Julio Aguilar

Personal information
- Full name: Julio Ramón Aguilar Franco
- Date of birth: 1 July 1986 (age 39)
- Place of birth: La Pastora, Paraguay
- Height: 1.85 m (6 ft 1 in)
- Position: Striker

Youth career
- Liga Yhu
- Liga Caaguazeña
- Liga Aregueña

Senior career*
- Years: Team / Apps / (Gls)
- 2007: Atlético Mexiquense / 2 / (0)
- 2007: Fernando de la Mora / 17 / (0)
- 2008: 12 de Octubre / 19 / (13)
- 2008–2009: Tigres UANL / 16 / (2)
- 2009: Tigre / 0 / (0)
- 2010: Olimpia Asunción / 12 / (3)
- 2010: Rubio Ñú / 9 / (0)
- 2011: Independiente FBC / 29 / (9)
- 2012: Paços Ferreira / 0 / (0)
- 2013: Sol de América / 34 / (6)
- 2014: Municipal / 8 / (0)
- 2014: 3 de Febrero / 3 / (0)
- 2015: Deportivo Capiatá / 6 / (2)
- 2015: Técnico Universitario / 12 / (1)
- 2016–2017: General Díaz / 53 / (17)
- 2017: Boca Unidos / 1 / (0)
- 2018: Guaireña / 6 / (0)
- 2018: Martín Ledesma
- 2021: Atyrá

International career
- 2008: Paraguay / 1 / (0)

= Julio Aguilar =

Paraguayan footballer (born 1986)

Julio Ramón Aguilar Franco (born 1 July 1986) is a Paraguayan footballer.

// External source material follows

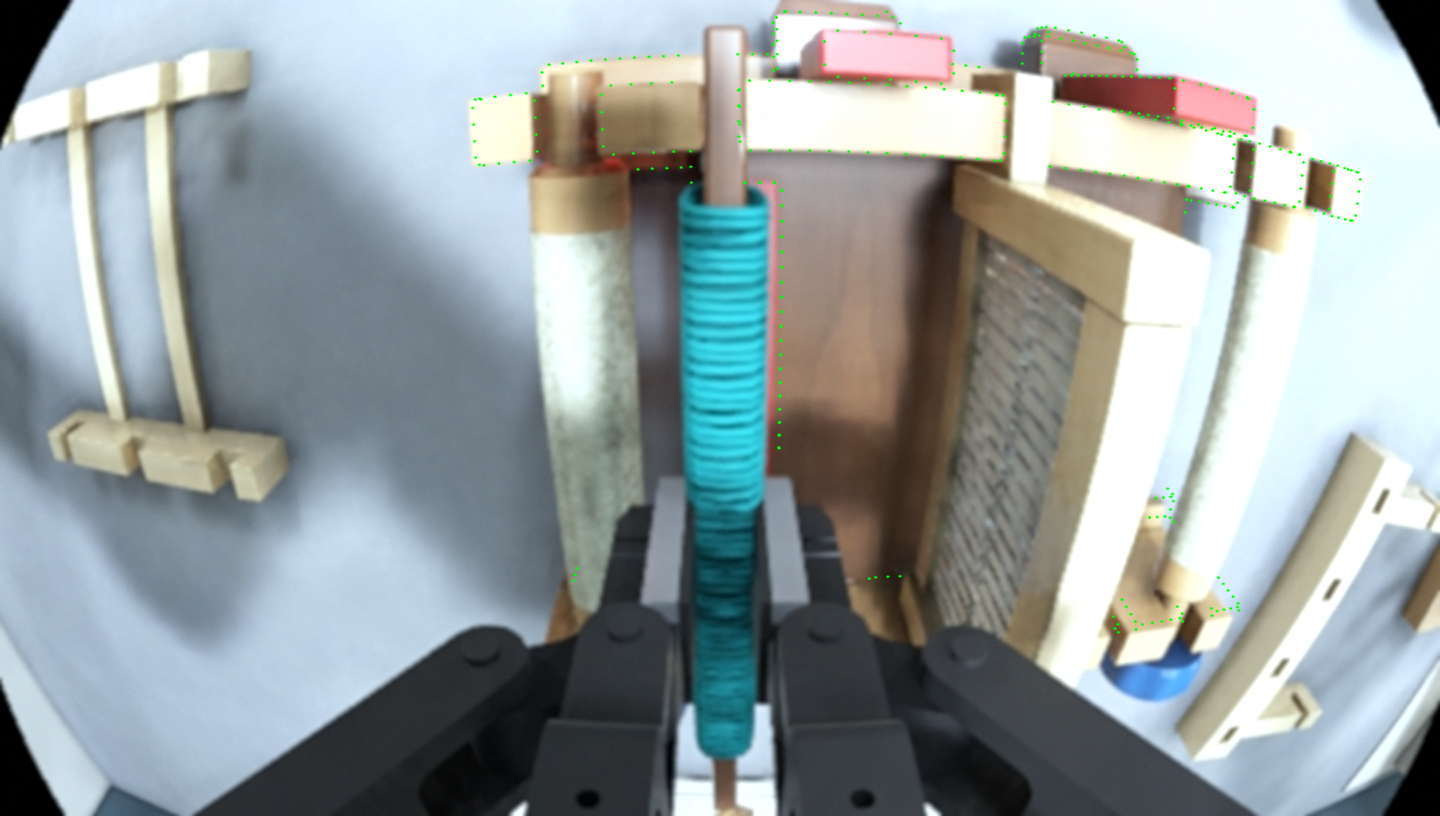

He is a striker.

==Career==
Aguilar finished as the second highest scorer of the Paraguayan Apertura 2008 tournament scoring 12 goals.

Before joining Tigres de la UANL from Mexico, he played for Fernando de la Mora and 12 de Octubre in Paraguay.